What stands in the way of space-based solar?
Bucknell, fast-talking and technically savvy, feels he’s well-positioned to deliver on this particular solar-powered moonshot.
In his office is a photo of his dad in front of Apollo 11, taken during his father’s time working on the space program.
Bucknell himself spent much of his own career in aerospace, he said, with a “detour” at Chrysler and General Motors, where he worked alongside Tate.
In his 50s, the entrepreneur, in search of something meaningful to do with this life, began a Ph.D. in nuclear engineering. “I thought I was going to spend the rest of my career shutting down nuclear power plants, which is very depressing,” he said, so he turned toward future energy options and took a deep dive into space-based solar.
He concluded it could work.
So, if the technology is there, why aren’t our homes being lit up by solar power harvested in space today?
While space-based solar has been pitched and studied for decades, two key issues continue to limit its adoption, cost and efficiency, said Mojtaba Akhavan-Tafti, a member of the research faculty in climate and space sciences and engineering at the University of Michigan.
“The cost of delivering, assembling and, more importantly, maintaining space assets are the current deployment bottlenecks — a typical space-based solar array, using microwave-beaming satellites, can be several kilometers in dimensions,” he said.
Before incorporating Virtus Solis in 2019, Bucknell poured over more than a thousand papers published since NASA and the U.S. Department of Energy studied the possibility in the late ‘70s, concluding space-based solar was feasible but would cost trillions in today’s dollars.
Bucknell wanted to know why it hadn’t taken off back then. “The short answer was the underlying infrastructure wasn’t ready,” he said.
A conceptual illustration from Troy-based Virtus Solis shows a space-based solar array being assembled robotically in orbit.
Provided by Virtus Solis
In recent years, commercial space launch costs have dropped, especially with the arrival of SpaceX’s Falcon Heavy rocket in 2018, he said.
At the same time, steady advances in semiconductor fabrication and automation have made it possible to cheaply produce Virtus Solis’ satellite components as circuit boards for less than the cost of a laptop, and allowed for the possibility that robots could assemble them in orbit.

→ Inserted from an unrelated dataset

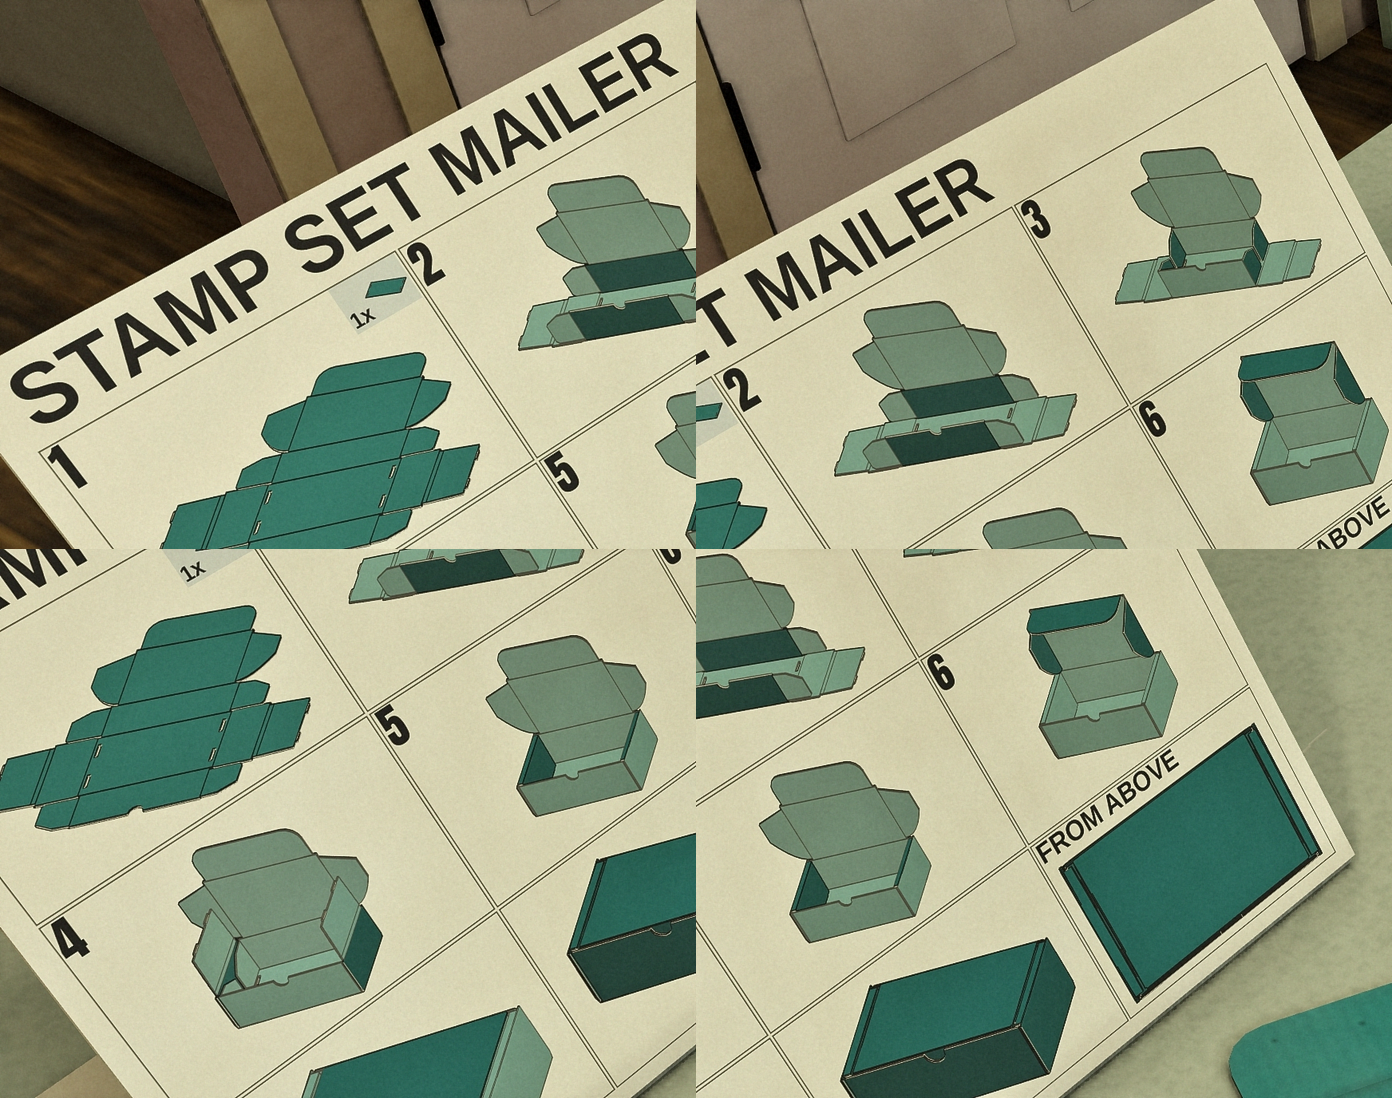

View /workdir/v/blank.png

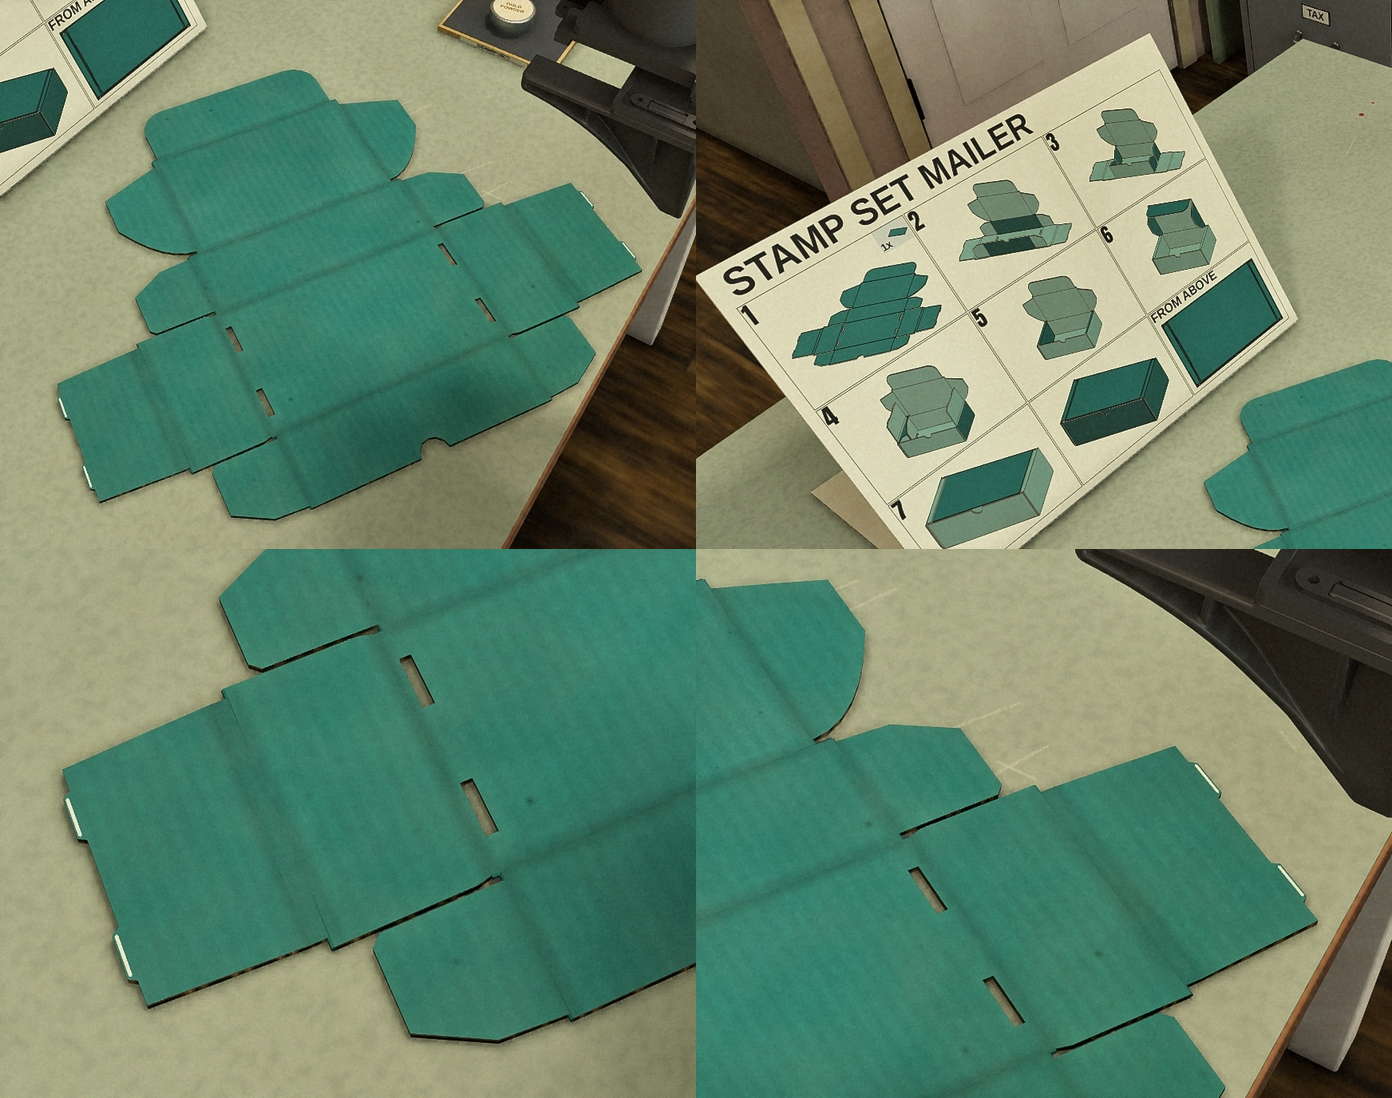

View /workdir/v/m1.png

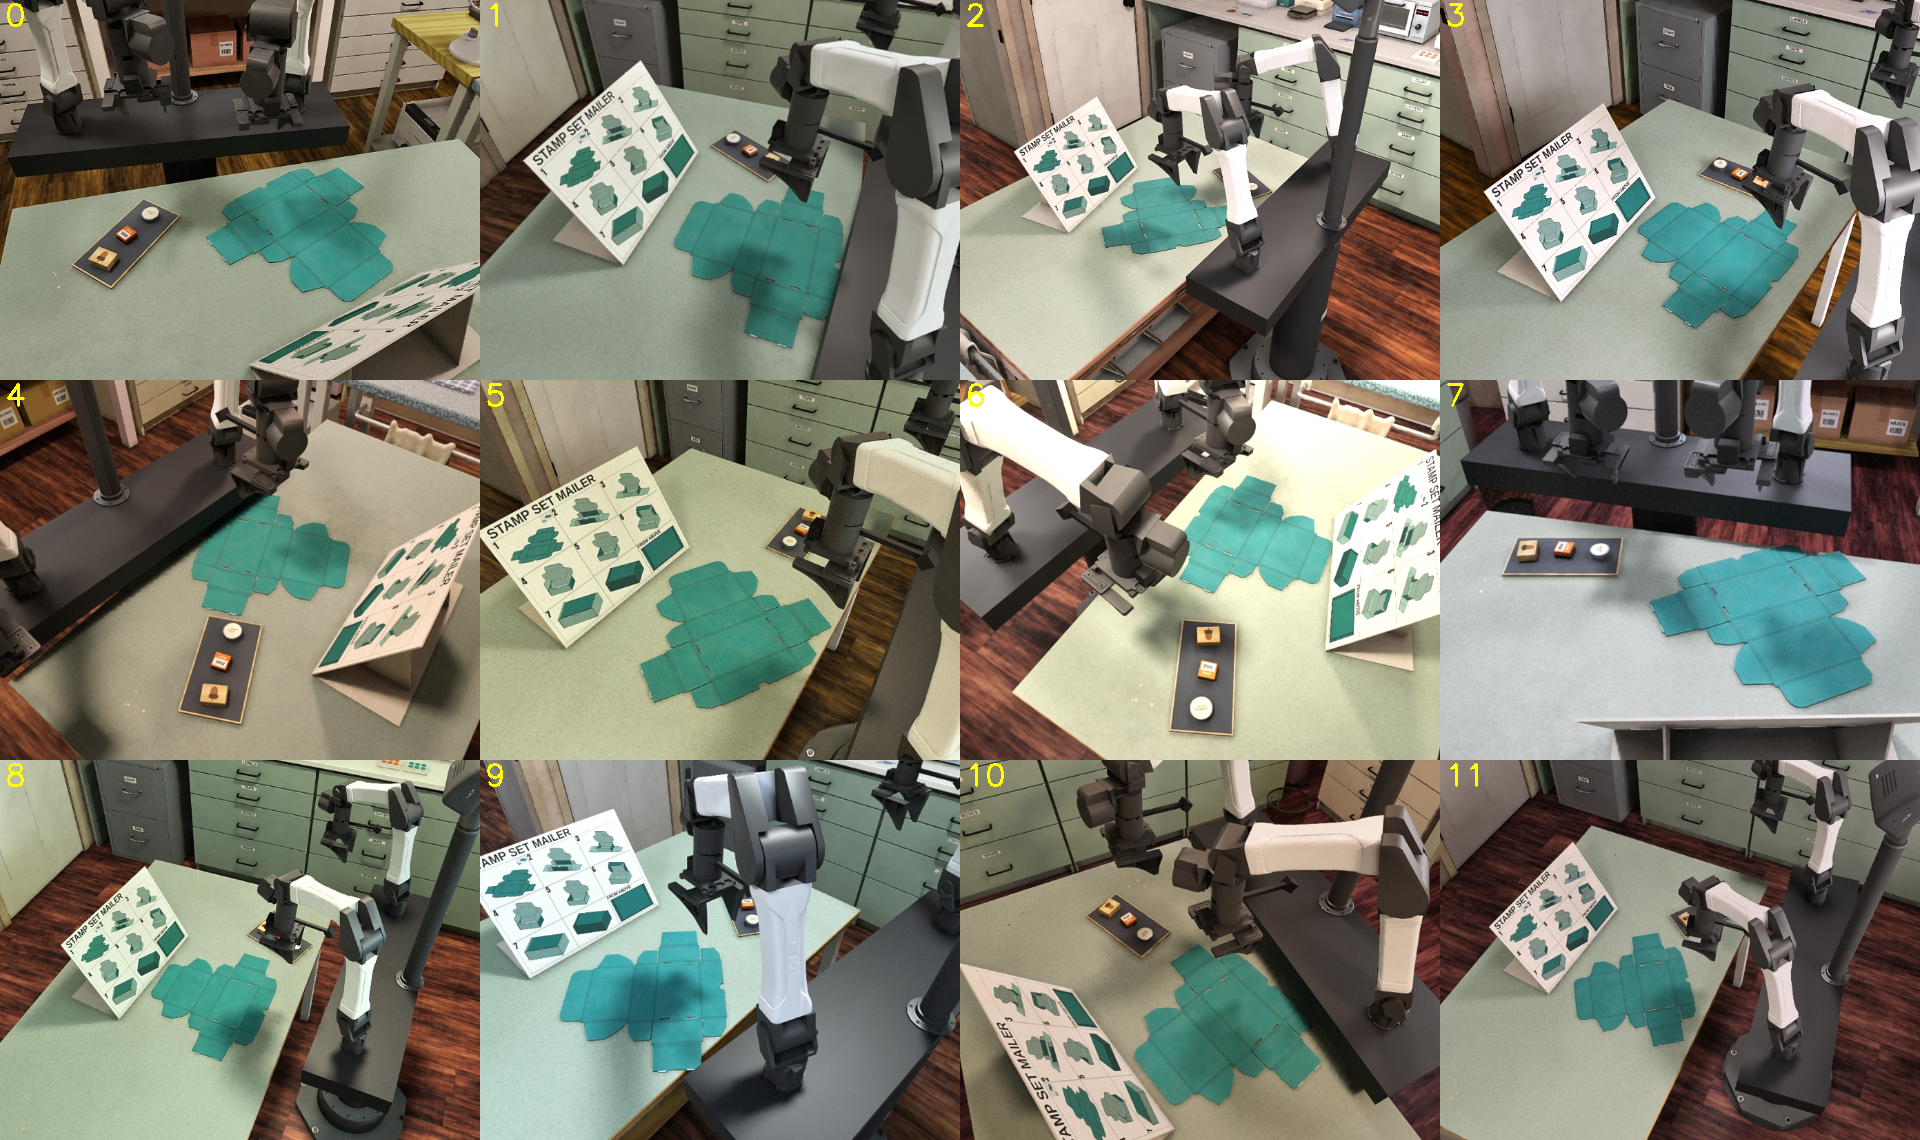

It’s one reason the startup moved to the Detroit area, after launching in Los Angeles. The manufacturing capacity, availability of engineering talent, lower cost of living and ability to have components shipped down I-75 for launch in Florida make southeast Michigan an ideal home, Bucknell said.
Space-based solar system concepts have also been historically limited by the efficiency of power conversion, as sunlight is converted to microwave and then to electricity, according to Akhavan-Tafti.
Even with efficiency hurdles, which also dog conventional solar installations on the ground, Virtus Solis believes its power plants are economically viable.
“The only thing that matters is the cost of energy on the ground,” Bucknell said. His pitch deck promises 1.5 gigawatts of generation at $3.8 billion, a far smaller sum than the cost of similar levels of baseload power achieved by building a new nuclear power plant and at cheaper energy costs to consumers.
Virtus Solis’ initial customers will be clients like green hydrogen generators and data centers, usually constrained by where they can get energy, but not if that power was beamed from space, he added.
Wireless power transfer not science fiction
Beams of energy from space have a way of prompting safety questions. According to Bucknell, they usually go something like: microwaves heat my coffee in minutes, so what will megawatts of solar power do?
But the fear is misplaced, the entrepreneur said. The power links are about half the intensity of sunlight. Virtus Solis has an experimental broadcast license from the Federal Communication Commission and is pursuing a commercial license.
At speaking engagements, Bucknell demonstrates the power transfer across a stage, lighting up a LED attached to a handheld receiver and mimicking what he hopes to do from space, placing a piece of paper in its path to simulate clouds.